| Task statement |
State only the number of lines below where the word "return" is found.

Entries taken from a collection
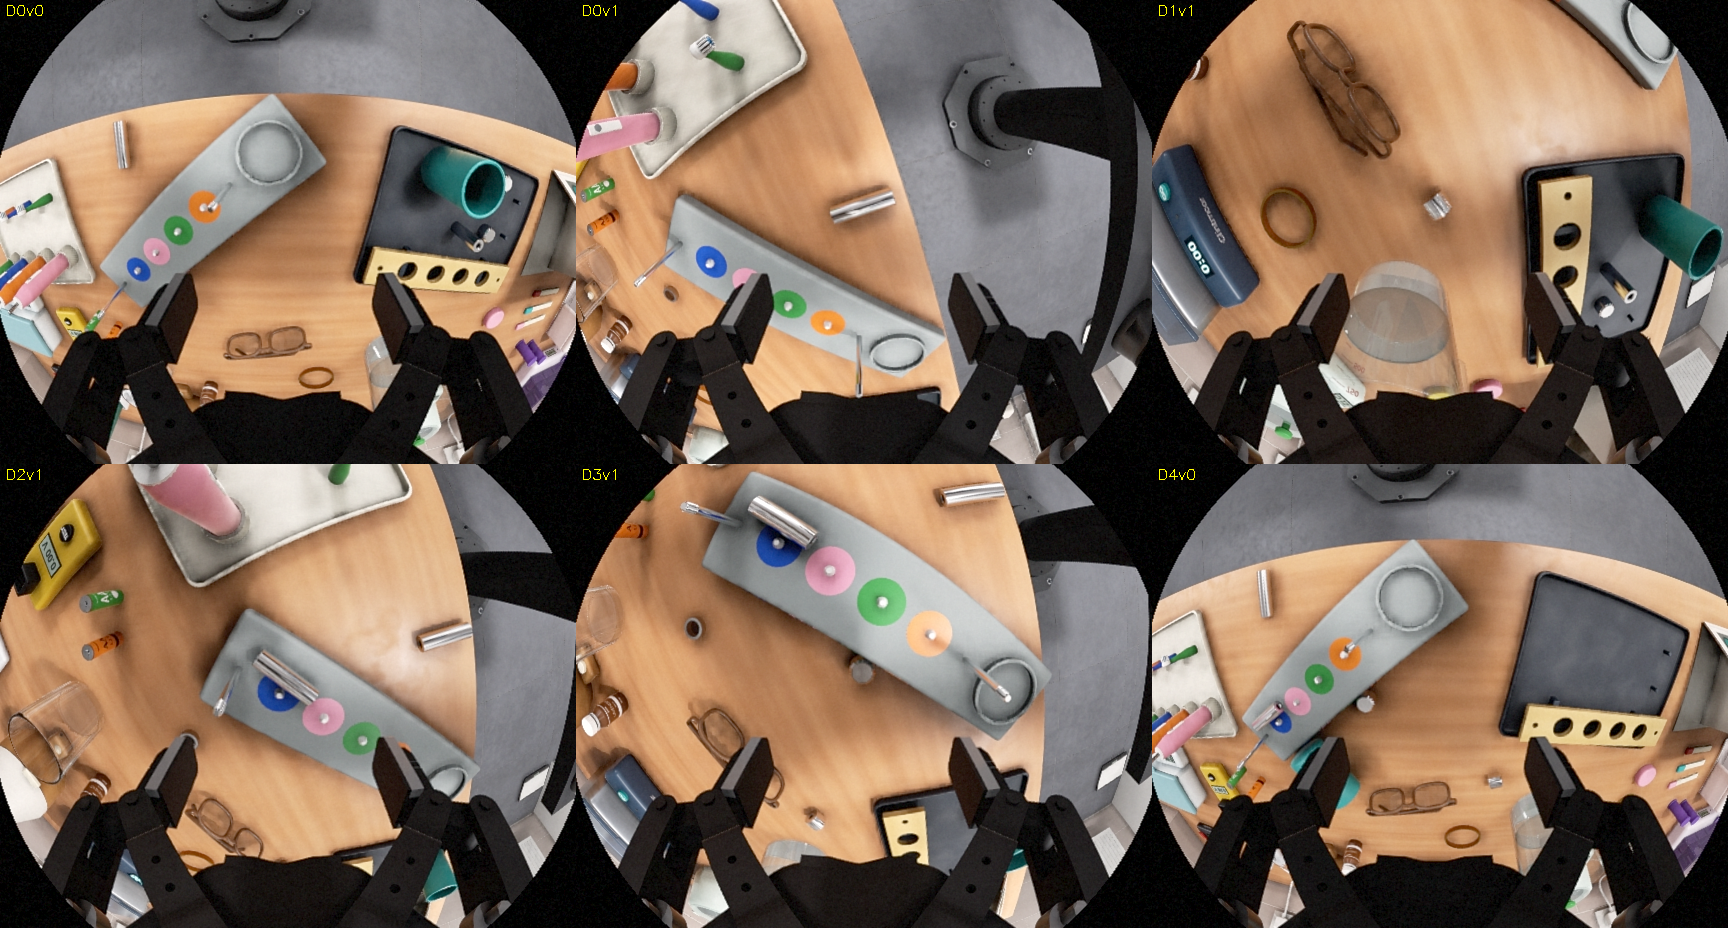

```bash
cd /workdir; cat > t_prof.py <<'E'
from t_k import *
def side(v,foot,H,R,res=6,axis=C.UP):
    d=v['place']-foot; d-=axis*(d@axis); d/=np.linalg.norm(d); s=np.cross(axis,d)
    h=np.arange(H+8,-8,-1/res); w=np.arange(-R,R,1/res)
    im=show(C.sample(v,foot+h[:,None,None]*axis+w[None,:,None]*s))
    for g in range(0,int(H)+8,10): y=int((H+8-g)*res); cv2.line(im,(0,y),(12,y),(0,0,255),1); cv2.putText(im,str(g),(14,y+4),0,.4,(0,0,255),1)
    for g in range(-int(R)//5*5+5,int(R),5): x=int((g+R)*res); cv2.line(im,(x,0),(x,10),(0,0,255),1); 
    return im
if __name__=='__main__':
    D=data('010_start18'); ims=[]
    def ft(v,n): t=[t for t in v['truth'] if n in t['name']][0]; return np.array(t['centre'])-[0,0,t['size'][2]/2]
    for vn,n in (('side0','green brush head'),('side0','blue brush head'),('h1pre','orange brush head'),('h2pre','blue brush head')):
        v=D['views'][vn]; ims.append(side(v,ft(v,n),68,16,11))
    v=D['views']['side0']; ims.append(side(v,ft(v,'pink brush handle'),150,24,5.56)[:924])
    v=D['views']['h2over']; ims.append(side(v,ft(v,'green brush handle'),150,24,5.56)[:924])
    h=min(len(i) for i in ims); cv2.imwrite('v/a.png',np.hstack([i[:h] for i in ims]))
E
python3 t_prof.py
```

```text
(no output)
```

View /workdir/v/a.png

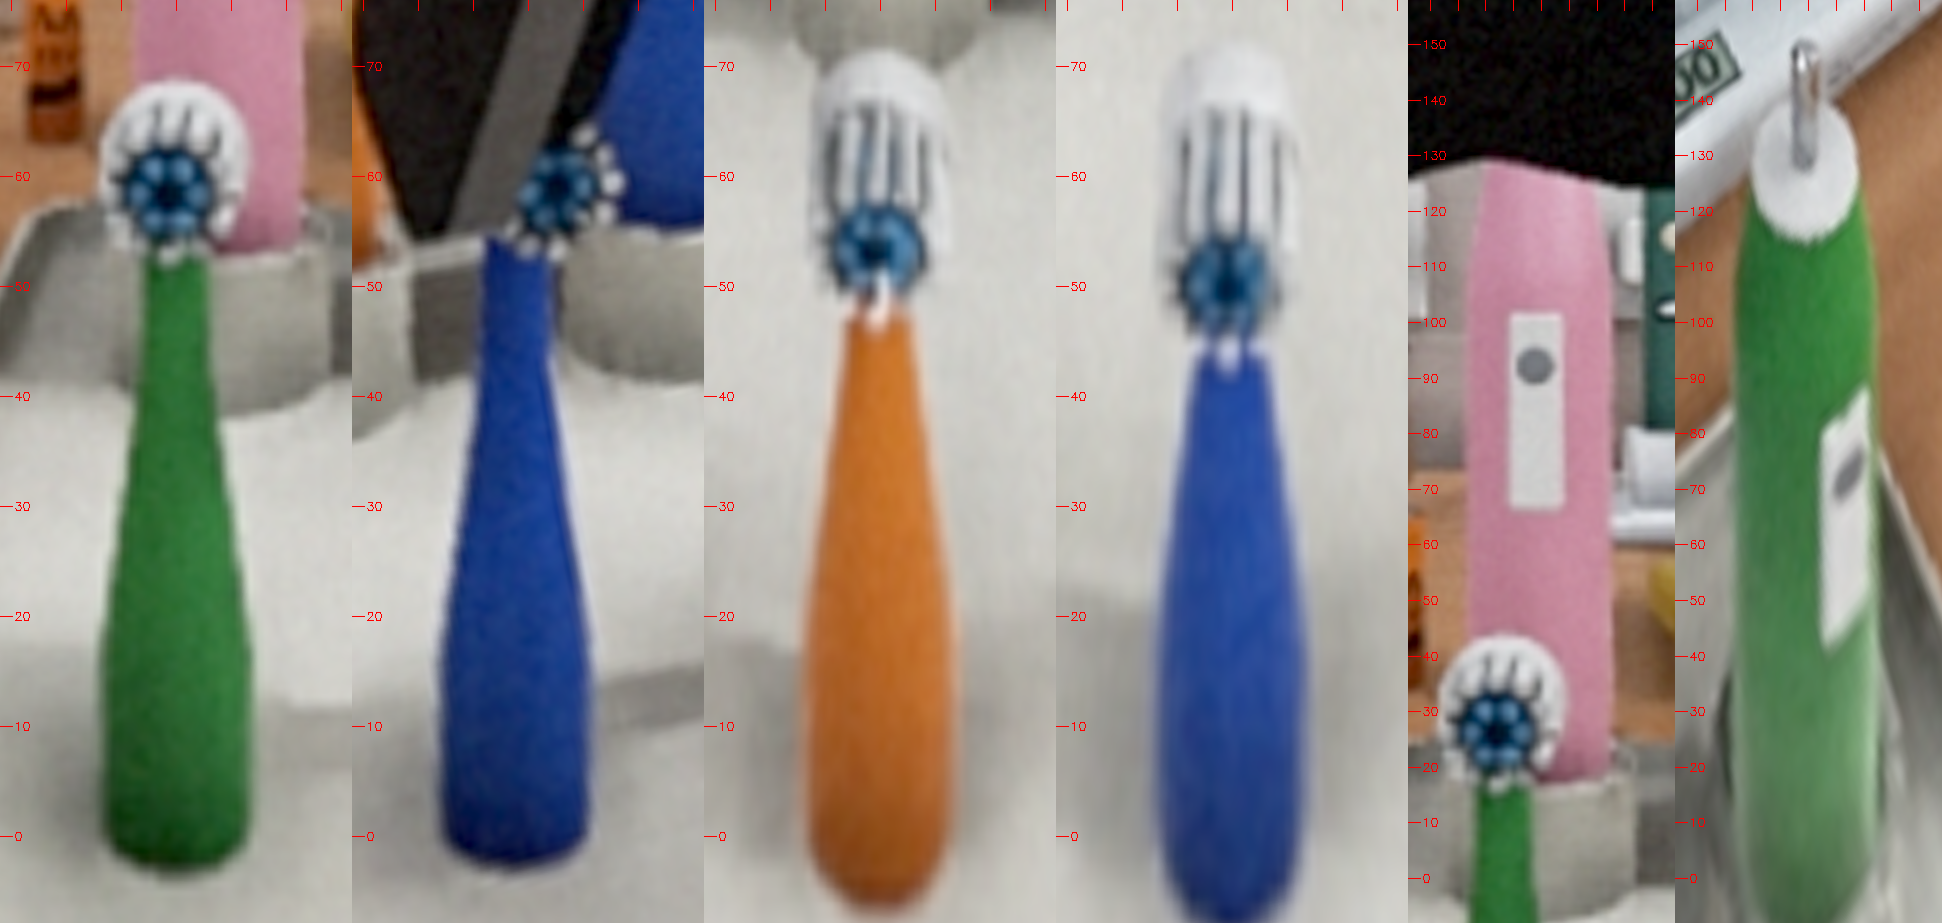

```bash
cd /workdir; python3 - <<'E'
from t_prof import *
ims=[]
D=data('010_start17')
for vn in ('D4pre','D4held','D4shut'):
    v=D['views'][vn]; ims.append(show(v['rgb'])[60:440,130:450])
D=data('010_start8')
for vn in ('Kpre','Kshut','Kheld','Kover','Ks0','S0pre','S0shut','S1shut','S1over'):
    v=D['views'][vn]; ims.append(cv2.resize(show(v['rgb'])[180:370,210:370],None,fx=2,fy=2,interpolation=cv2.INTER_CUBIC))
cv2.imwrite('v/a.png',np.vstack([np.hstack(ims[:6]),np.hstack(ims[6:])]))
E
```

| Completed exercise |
2